Polémique – Le judaïsme est une composante de la société marocaine et non pas « un affluent hébraïque », selon Assidon

Débat d’idées. L’activiste marocain Sion Assidon estime que l’emploi dans le texte constitutionnel de 2011 de l’expression « affluent hébraïque » en parlant de la composante culturelle juive marocaine est une « erreur due au fait d’éviter de dire que le Maroc a un affluent ou une composante juive » et ce pour esquiver « la connotation péjorative (…) raciste de juif dans le langage ».

Pour Assidon, qui prenait part à une conférence organisée par des associations opposées à la normalisation avec Israël, ceci prouve « l’ignorance de l’histoire des prosélytismes juif et chrétien » au Maroc.

Assidon, dont les propos ont été relayés par Hespress, a souligné que « la composante juive fait partie intégrante de l’histoire du Maroc et de ses habitants », relevant que l’erreur dans le texte constitutionnel est de se référer à l’affluent juif comme étant « hébraïque » alors que le dénominateur commun entre les juifs marocains n’est pas linguistique.

Commentant le préambule de la constitution de 2011 qui souligne que l’unité du Maroc, « forgée par la convergence de ses composantes arabo-islamique, amazighe et saharo-hassanie, s’est nourrie et enrichie de ses affluents africain, andalou, hébraïque et méditerranéen », il a souligné que cette formulation laisse penser « comme si les Juifs sont aujourd’hui à leur place naturelle où ils parlent l’hébreu, alors qu’au Maroc cette langue n’a jamais été une langue de communication entre les membres des communautés juives, en ce sens qu’une partie parlait le tamazight et l’autre le dialecte » arabe, rappelant que « feu Simon Levy a expliqué dans sa thèse qu’à l’exception d’un vocabulaire rare importé de l’hébreu, chacun de ces dialectes locaux est plus proche des dialectes arabes parlés localement, et la langue des juifs de chaque région du Maroc était plus proche des langues locales (…) comme le reste des Marocains ».
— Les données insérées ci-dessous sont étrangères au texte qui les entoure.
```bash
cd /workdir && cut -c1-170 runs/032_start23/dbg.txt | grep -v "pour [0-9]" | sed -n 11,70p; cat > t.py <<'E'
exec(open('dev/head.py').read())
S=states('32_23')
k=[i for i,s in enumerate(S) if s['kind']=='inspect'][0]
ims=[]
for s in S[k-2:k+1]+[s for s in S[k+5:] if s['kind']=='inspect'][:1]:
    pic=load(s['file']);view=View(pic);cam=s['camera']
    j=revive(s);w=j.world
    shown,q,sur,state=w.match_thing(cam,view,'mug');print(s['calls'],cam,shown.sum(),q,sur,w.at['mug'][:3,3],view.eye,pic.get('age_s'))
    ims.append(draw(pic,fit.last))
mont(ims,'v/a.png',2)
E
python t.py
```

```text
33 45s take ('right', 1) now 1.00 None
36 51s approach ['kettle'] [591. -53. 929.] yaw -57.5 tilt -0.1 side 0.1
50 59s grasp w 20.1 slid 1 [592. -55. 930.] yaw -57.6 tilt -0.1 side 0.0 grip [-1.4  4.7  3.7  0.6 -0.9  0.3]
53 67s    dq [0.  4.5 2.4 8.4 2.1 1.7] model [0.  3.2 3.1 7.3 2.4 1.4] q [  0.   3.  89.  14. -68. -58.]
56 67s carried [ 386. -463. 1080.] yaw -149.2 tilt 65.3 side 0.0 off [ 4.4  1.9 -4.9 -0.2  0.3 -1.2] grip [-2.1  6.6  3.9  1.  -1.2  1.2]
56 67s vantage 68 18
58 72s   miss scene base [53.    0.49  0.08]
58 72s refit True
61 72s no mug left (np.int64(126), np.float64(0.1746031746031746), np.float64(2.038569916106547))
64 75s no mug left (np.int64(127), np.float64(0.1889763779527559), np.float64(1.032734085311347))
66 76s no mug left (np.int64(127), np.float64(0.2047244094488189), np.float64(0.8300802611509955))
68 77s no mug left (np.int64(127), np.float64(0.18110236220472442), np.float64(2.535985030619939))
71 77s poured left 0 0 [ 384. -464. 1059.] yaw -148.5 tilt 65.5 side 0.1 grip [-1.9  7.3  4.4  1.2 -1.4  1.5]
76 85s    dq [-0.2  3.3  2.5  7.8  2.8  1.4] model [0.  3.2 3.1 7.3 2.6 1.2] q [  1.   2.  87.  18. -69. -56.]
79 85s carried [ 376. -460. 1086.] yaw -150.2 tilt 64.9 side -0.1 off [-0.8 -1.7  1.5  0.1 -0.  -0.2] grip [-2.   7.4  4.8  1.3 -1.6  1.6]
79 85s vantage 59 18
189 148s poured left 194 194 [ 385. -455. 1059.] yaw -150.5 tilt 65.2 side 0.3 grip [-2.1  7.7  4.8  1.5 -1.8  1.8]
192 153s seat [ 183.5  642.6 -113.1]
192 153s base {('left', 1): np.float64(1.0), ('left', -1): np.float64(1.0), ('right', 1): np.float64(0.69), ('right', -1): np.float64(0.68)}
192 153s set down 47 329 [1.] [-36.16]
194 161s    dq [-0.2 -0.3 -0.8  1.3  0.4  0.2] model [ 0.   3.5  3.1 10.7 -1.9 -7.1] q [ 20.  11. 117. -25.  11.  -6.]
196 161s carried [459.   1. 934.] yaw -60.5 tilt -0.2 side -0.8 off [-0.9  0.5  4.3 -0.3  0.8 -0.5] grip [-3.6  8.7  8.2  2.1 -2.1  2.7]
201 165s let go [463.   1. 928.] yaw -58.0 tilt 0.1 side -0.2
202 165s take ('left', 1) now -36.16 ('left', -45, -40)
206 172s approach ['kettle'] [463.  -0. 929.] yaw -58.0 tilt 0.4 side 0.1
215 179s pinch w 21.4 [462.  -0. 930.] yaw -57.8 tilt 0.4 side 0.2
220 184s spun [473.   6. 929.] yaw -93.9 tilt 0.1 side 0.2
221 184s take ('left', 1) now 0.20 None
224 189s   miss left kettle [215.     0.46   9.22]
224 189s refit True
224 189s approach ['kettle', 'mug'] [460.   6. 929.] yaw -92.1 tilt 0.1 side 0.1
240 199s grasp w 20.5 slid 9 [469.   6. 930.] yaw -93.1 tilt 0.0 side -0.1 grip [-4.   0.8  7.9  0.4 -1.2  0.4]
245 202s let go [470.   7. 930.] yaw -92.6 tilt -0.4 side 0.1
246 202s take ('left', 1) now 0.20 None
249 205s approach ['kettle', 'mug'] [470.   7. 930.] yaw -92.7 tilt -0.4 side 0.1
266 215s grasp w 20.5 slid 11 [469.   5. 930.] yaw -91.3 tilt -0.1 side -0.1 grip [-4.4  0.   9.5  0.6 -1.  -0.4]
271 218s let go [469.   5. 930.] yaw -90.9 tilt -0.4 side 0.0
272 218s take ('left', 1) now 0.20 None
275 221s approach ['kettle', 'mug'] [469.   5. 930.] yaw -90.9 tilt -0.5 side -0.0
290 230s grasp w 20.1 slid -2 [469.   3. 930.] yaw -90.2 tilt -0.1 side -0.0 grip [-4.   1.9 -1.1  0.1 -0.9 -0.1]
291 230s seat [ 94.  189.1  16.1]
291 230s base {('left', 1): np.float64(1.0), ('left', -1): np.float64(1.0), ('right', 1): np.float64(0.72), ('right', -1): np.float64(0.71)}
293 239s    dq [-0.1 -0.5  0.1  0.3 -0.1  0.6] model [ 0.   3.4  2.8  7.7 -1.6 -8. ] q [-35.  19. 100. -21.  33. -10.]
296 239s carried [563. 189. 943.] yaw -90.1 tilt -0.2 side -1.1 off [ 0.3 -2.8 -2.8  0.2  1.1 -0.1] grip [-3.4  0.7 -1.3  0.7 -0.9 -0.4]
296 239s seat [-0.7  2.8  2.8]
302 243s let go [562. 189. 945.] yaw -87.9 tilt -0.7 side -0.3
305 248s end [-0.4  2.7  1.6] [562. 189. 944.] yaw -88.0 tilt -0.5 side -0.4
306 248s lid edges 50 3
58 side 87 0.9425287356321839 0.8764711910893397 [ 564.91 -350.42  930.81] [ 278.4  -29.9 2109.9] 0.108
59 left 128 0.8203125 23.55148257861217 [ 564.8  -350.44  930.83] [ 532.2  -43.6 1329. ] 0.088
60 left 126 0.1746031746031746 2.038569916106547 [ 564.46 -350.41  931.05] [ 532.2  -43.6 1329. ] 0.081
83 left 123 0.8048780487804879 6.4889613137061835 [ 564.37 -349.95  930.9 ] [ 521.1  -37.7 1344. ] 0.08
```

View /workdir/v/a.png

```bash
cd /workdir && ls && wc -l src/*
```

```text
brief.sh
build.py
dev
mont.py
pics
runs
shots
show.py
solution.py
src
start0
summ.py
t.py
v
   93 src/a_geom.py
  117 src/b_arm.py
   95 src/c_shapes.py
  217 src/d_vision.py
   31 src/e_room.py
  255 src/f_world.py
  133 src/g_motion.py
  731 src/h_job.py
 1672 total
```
Juif marocain, Simon Lévy a participé à la lutte pour l’indépendance du Maroc, puis celle de l’Algérie. Il était l’un des co-fondateurs de l’UNEM, puis membre de la direction du Parti du progrès et du socialisme (PPS) et du syndicat UMT.

Secrétaire général de la Fondation du Patrimoine Culturel Judéo-Marocain, Simon Levy était un militant communiste anti-sioniste de la première heure. Il est décédé en 2011 à l’âge de 77 ans.

+ Ils ne sont pas venus de l’Orient, mais ce sont des Berbères qui s’étaient convertis au judaïsme +

Par ailleurs, Sion Assidon a relevé que le texte constitutionnel, en parlant de l’identité du peuple marocain, fait la distinction entre deux éléments, « le premier étant les composantes, et le second étant les affluents ».

« Ce qui est étrange est que la part africaine est dans la catégorie des affluents. Le Maroc n’est-il pas tout à fait africain? … Il y a dans ce cas une discrimination basée sur la couleur de la peau, on parle d’un élément venu de l’extérieur (…) inscrire ceci dans la constitution ne peut qu’ouvrir la voie au racisme et l’encourager, alors pourquoi se concentrer uniquement sur celui dont les ancêtres sont venus du sud? », s’est-il interrogé.

« Il est question d’un affluent entrant, mais pas d’un élément originaire, c’est grave (…) sachant que les Juifs étaient ici et qu’ils ne sont pas venus de l’Orient, mais ce sont des Berbères qui s’étaient convertis au judaïsme », a-t-il poursuivi.

A cet égard, Assidon a cité les travaux d’historiens tels que Shlomo Sand et Julian Cohen Lacassagne, pour qui « l’existence multiple de communautés juives à travers le monde remonte à plus de 2000 ans (…) et ne remonte pas dans son origine historique à un grand exode religieux de la terre de Palestine comme le prétendent les sionistes. C’est plutôt le résultat des prosélytismes religieux qui étaient largement répandus, contrairement à ce que les théories racistes sionistes prétendent pour justifier un prétendu droit au retour ».

« La plupart des adeptes de la religion juive dans le monde, et également au Maroc, étaient, à l’origine, des autochtones qui se sont convertis à la religion locale à la suite des campagnes de prosélytisme (…) bien avant que le judaïsme ne devienne une religion non prosélyte et une religion minoritaire », a-t-il soutenu.

Pour Assidon, « cette propagation religieuse ne s’est pas accompagnée de celle de l’Hébreu, mais il y a eu une adaptation aux langues locales, sachant qu’au début de notre ère la langue qui avait cours en Palestine était l’Araméen et non pas l’Hébreu ».